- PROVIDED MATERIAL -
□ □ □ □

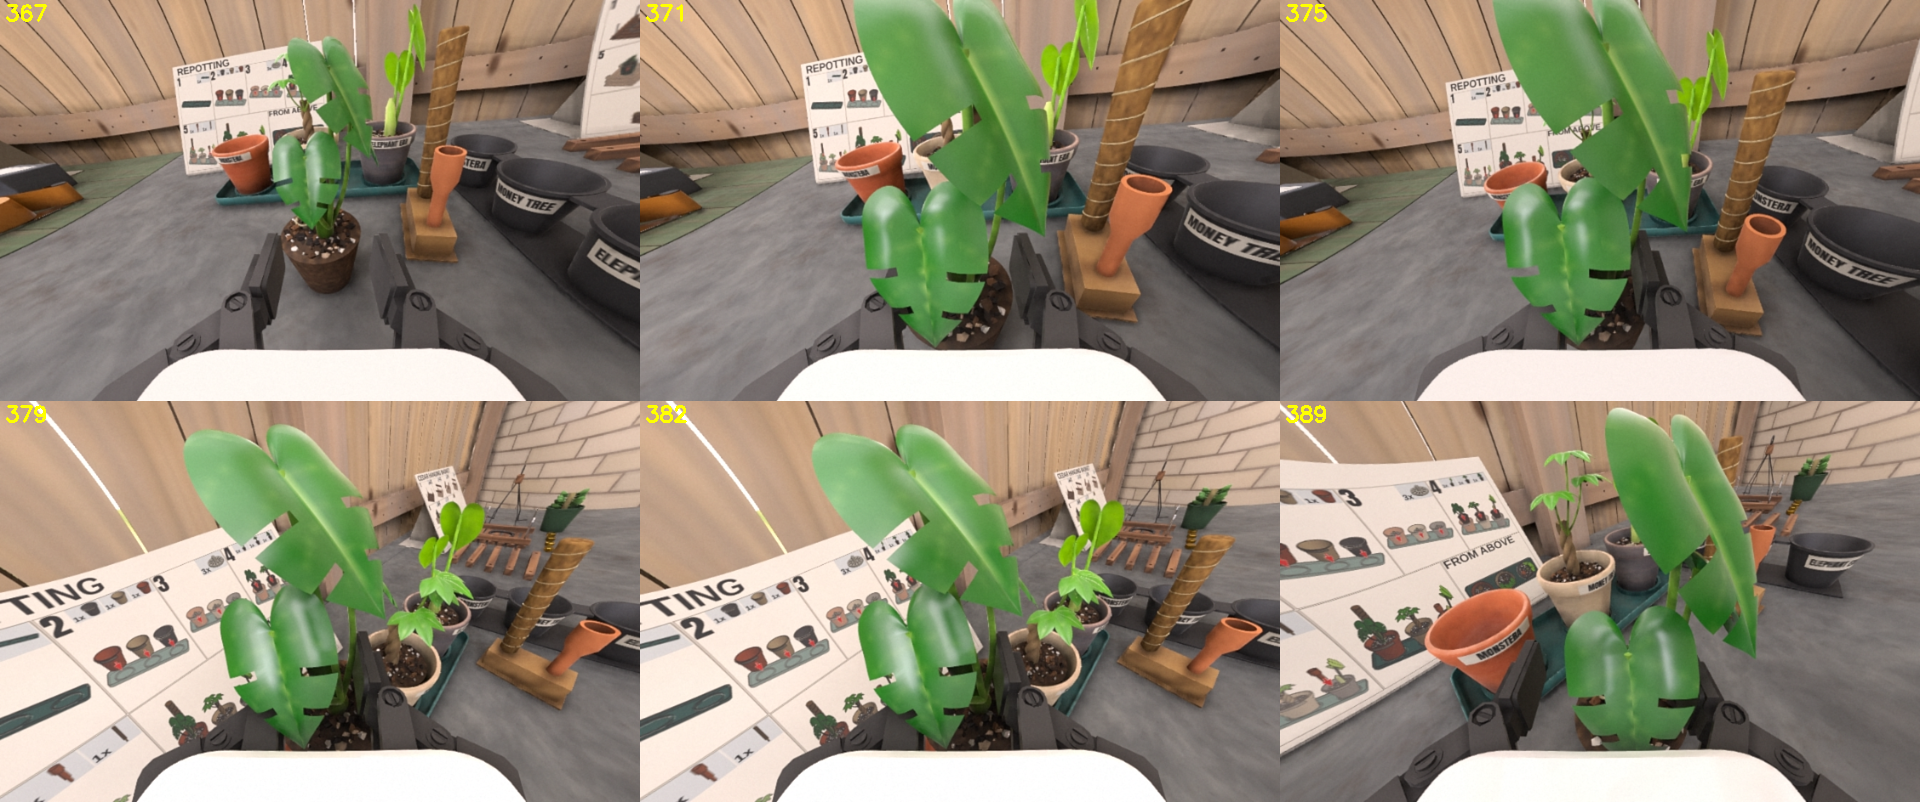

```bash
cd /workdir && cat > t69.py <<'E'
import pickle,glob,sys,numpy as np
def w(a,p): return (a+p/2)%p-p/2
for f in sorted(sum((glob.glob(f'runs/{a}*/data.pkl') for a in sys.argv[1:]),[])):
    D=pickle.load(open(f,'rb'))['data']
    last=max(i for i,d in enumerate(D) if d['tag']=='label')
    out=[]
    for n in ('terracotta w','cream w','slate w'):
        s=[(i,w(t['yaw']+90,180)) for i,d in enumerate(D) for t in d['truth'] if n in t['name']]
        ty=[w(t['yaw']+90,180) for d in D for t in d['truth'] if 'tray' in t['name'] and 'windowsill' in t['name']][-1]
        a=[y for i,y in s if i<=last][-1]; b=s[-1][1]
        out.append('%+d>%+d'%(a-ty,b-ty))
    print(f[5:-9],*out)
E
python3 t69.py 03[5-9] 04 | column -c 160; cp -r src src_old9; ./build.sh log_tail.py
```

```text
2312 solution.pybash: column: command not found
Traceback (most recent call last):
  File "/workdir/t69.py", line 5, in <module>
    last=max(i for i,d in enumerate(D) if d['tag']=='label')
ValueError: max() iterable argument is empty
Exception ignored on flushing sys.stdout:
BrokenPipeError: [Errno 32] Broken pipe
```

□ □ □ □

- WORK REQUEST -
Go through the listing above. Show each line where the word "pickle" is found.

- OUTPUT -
import pickle,glob,sys,numpy as np
    D=pickle.load(open(f,'rb'))['data']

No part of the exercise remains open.